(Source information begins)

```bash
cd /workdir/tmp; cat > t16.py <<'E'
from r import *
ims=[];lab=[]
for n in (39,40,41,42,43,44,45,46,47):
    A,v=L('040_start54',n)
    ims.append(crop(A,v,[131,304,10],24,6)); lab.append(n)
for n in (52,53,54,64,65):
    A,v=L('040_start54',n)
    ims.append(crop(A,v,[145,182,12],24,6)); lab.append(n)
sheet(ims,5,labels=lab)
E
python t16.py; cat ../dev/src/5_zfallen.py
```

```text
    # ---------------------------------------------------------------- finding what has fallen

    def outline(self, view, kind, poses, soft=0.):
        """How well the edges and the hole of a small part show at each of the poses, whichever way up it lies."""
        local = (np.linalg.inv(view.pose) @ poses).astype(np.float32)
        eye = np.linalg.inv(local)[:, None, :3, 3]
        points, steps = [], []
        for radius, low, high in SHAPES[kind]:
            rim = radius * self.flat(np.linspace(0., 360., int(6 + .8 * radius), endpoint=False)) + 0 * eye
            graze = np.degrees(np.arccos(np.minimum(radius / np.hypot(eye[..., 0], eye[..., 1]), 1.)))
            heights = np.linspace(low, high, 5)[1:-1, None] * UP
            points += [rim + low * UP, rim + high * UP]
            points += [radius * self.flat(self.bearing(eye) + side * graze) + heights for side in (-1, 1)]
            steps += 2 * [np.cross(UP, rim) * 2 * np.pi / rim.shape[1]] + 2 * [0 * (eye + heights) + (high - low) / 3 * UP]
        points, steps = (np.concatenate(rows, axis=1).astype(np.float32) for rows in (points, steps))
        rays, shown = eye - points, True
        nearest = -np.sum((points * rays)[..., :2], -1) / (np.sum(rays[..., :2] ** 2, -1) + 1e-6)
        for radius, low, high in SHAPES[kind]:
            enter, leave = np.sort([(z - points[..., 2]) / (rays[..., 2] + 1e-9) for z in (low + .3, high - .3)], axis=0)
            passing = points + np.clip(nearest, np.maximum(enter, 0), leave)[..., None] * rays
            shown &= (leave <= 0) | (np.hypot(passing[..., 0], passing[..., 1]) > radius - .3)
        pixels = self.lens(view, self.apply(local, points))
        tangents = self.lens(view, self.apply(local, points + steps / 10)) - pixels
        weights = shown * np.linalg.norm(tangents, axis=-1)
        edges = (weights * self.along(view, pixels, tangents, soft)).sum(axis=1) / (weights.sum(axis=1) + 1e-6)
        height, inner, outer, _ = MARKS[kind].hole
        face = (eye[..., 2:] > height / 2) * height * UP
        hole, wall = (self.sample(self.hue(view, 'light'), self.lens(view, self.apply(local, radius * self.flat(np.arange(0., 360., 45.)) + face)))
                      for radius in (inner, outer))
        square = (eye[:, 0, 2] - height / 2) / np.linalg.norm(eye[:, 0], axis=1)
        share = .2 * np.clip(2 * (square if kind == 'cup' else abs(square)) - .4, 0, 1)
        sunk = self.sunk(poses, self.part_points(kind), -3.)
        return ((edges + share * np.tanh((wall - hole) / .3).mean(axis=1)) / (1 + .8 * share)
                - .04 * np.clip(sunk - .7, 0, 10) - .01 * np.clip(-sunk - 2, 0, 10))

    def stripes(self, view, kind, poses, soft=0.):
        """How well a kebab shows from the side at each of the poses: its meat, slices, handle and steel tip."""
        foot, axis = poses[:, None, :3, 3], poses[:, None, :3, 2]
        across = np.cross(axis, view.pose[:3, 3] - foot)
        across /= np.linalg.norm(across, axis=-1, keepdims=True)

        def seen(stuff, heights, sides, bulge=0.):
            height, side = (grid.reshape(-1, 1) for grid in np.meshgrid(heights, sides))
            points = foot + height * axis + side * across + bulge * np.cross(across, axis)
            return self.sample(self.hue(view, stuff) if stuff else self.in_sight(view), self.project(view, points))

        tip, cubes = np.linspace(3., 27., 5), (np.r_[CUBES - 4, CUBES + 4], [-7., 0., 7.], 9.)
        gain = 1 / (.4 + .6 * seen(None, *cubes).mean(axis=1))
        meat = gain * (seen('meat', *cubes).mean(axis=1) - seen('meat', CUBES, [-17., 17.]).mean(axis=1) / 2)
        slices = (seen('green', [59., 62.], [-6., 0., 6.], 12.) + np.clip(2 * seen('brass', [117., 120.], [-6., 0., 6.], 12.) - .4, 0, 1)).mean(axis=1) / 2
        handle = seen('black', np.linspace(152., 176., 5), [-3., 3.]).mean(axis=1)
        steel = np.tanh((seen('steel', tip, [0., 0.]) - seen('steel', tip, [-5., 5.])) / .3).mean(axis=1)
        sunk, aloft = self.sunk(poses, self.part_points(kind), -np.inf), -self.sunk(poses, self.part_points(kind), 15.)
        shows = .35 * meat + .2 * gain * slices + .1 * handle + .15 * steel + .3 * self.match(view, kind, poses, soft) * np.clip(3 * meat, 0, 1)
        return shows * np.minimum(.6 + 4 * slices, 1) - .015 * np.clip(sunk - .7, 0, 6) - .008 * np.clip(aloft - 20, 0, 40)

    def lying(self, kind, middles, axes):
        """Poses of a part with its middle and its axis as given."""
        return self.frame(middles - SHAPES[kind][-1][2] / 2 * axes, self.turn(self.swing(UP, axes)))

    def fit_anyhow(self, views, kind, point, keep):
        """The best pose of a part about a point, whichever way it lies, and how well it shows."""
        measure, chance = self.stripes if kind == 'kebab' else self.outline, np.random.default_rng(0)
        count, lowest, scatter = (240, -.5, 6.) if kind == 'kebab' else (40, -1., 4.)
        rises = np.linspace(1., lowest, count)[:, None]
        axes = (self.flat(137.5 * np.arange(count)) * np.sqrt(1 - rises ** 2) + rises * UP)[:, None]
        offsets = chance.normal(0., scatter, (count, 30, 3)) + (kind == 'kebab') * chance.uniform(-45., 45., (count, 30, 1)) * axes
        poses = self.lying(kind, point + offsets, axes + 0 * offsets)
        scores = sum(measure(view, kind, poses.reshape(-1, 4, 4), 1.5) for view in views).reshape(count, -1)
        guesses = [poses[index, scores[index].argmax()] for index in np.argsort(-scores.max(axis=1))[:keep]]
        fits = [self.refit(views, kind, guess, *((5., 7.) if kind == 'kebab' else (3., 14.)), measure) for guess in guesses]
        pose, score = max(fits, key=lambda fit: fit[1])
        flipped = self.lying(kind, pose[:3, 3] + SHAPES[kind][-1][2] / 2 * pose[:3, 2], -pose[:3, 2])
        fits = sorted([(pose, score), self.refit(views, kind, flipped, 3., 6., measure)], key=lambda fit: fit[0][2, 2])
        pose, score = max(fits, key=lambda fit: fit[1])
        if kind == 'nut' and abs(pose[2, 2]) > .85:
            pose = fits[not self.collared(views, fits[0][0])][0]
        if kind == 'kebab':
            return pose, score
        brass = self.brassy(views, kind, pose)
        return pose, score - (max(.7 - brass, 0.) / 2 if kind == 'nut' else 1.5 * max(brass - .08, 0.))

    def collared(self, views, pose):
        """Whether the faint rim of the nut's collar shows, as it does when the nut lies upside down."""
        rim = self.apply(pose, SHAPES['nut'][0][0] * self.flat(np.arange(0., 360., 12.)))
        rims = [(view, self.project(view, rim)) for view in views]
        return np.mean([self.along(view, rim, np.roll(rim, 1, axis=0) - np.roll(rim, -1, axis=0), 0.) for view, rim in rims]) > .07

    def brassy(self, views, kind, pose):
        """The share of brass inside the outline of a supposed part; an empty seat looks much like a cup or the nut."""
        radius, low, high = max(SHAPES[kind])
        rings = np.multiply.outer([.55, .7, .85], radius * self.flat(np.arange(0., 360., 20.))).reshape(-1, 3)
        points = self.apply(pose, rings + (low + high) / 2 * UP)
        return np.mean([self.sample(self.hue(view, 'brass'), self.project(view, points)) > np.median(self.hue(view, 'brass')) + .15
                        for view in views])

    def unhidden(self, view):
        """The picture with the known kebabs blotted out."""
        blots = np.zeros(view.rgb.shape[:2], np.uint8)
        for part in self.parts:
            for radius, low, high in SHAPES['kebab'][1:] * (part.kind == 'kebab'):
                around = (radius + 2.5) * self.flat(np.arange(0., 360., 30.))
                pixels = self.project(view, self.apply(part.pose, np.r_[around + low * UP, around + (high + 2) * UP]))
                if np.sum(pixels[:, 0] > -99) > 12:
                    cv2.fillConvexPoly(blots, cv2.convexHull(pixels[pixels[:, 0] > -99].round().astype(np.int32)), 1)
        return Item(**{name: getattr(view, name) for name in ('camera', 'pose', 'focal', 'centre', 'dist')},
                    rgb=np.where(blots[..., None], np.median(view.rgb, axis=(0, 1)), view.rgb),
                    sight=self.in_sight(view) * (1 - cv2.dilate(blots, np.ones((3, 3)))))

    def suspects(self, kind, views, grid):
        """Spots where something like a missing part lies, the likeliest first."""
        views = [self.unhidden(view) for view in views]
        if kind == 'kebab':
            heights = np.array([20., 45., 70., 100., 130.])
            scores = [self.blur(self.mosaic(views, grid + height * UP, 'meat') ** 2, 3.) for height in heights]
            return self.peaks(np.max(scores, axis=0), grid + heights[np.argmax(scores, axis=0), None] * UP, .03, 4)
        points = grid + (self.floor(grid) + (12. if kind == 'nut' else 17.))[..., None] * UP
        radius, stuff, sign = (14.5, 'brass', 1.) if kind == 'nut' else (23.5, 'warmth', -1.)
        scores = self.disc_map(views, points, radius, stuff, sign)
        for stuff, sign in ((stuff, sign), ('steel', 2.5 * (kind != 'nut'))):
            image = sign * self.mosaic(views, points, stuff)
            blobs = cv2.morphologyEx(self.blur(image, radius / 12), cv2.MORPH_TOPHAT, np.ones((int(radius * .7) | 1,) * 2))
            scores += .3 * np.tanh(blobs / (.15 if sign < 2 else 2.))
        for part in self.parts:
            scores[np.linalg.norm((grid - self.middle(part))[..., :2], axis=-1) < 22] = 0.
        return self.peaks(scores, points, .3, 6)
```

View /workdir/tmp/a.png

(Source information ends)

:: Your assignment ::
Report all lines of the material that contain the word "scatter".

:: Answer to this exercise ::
        count, lowest, scatter = (240, -.5, 6.) if kind == 'kebab' else (40, -1., 4.)
        offsets = chance.normal(0., scatter, (count, 30, 3)) + (kind == 'kebab') * chance.uniform(-45., 45., (count, 30, 1)) * axes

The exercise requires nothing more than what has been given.